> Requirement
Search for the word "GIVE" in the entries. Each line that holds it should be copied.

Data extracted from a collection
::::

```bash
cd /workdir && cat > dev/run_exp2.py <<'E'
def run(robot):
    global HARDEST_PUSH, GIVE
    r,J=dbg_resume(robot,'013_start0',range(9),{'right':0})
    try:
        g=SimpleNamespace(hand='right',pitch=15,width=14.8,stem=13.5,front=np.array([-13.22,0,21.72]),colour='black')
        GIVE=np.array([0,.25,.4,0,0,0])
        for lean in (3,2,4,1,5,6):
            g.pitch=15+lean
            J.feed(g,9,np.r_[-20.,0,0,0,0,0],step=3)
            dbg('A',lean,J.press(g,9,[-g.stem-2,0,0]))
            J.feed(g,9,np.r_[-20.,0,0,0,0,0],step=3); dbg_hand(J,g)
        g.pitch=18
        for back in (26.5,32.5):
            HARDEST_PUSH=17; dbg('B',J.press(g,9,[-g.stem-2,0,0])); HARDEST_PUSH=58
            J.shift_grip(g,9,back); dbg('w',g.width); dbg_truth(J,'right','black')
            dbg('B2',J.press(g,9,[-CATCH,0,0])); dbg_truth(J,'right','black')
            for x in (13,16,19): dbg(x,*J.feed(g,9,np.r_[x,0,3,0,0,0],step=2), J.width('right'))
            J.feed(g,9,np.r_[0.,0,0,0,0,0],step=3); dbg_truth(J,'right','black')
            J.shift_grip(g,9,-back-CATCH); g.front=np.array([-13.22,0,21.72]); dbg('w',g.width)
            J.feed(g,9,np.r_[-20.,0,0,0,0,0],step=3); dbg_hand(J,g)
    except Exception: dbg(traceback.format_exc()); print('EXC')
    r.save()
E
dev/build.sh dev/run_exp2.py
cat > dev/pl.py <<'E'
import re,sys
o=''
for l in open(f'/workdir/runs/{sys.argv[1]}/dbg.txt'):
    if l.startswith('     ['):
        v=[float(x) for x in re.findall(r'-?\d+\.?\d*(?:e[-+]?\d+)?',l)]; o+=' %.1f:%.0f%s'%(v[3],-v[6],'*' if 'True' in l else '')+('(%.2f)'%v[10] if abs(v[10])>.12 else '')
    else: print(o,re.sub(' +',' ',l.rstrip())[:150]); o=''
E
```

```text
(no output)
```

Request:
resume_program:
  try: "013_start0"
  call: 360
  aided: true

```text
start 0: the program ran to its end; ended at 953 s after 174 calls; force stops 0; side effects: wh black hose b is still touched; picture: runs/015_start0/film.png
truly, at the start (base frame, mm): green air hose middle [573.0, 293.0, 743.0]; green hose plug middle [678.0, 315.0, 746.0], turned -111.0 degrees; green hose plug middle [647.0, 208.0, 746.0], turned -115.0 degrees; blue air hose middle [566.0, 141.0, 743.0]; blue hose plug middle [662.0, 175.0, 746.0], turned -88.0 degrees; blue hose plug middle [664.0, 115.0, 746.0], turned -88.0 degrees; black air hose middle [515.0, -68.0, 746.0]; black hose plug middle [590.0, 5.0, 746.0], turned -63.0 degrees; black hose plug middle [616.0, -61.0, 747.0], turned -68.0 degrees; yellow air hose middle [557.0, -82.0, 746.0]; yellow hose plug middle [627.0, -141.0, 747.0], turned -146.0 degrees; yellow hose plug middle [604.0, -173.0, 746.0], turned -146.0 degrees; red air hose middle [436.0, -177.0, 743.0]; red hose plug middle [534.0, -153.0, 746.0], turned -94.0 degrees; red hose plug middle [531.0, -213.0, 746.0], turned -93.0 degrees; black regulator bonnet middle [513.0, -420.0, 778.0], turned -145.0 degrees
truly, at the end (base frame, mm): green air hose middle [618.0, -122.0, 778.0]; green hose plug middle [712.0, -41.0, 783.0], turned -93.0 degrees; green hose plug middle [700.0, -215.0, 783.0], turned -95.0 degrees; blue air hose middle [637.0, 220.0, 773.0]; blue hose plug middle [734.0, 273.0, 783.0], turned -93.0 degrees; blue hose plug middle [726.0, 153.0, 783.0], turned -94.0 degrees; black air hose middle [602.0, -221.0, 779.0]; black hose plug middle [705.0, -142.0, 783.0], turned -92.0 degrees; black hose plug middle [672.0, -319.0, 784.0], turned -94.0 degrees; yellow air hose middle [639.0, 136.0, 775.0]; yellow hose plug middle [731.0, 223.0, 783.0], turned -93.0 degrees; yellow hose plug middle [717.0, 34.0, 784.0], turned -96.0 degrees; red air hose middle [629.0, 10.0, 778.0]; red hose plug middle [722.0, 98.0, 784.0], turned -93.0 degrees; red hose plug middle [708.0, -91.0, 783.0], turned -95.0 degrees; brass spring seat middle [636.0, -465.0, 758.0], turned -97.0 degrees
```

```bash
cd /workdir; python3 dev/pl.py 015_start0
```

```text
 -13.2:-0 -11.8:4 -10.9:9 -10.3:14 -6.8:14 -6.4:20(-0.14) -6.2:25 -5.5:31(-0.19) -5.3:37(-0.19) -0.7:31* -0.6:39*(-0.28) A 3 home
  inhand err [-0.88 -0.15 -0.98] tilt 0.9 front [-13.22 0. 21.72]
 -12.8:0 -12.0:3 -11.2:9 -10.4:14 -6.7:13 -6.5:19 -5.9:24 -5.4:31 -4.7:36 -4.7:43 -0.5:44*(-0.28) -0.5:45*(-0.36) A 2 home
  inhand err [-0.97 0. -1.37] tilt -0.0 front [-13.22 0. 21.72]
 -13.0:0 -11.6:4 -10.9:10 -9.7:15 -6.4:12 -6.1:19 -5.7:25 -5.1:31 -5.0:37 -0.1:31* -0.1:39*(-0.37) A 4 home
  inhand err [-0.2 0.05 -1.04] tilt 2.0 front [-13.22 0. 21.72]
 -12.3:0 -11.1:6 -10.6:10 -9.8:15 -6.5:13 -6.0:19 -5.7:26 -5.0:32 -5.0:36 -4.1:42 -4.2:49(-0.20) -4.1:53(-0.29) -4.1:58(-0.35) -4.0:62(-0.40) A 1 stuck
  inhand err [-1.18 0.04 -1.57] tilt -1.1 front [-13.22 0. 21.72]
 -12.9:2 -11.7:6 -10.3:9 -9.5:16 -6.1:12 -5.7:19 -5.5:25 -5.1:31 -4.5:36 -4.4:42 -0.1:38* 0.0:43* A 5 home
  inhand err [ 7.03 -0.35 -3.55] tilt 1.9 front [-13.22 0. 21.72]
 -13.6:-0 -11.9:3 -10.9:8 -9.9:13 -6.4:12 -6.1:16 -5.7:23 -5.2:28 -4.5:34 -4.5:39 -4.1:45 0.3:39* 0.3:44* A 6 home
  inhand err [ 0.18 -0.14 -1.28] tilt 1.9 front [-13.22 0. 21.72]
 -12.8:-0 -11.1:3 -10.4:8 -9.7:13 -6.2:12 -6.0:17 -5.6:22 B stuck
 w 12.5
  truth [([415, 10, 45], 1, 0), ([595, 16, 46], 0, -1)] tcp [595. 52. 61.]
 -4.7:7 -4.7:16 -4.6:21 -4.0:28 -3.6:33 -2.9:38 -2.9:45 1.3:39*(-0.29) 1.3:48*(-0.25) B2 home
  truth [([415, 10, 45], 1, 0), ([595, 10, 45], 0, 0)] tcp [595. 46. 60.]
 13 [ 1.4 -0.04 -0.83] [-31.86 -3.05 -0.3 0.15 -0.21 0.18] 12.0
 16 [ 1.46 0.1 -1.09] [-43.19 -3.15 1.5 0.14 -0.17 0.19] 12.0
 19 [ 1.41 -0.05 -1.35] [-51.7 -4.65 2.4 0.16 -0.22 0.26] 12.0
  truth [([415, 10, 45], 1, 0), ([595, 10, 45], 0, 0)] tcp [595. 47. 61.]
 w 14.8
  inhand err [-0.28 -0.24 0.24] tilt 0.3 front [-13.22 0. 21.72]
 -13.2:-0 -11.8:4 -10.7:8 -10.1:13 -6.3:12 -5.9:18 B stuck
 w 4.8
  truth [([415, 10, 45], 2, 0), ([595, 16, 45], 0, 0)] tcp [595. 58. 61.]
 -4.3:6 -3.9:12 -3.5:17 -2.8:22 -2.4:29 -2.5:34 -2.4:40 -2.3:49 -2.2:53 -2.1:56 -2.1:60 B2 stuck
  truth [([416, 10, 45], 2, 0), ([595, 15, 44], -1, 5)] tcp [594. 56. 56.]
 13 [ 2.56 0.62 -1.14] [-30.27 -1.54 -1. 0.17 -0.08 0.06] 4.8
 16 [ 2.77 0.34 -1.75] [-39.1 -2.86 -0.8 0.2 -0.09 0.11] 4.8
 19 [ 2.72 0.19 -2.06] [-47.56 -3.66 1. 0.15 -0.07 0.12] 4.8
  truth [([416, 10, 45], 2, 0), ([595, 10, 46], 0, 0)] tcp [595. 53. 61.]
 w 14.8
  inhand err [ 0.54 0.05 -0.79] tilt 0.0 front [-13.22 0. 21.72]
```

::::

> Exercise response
    global HARDEST_PUSH, GIVE
        GIVE=np.array([0,.25,.4,0,0,0])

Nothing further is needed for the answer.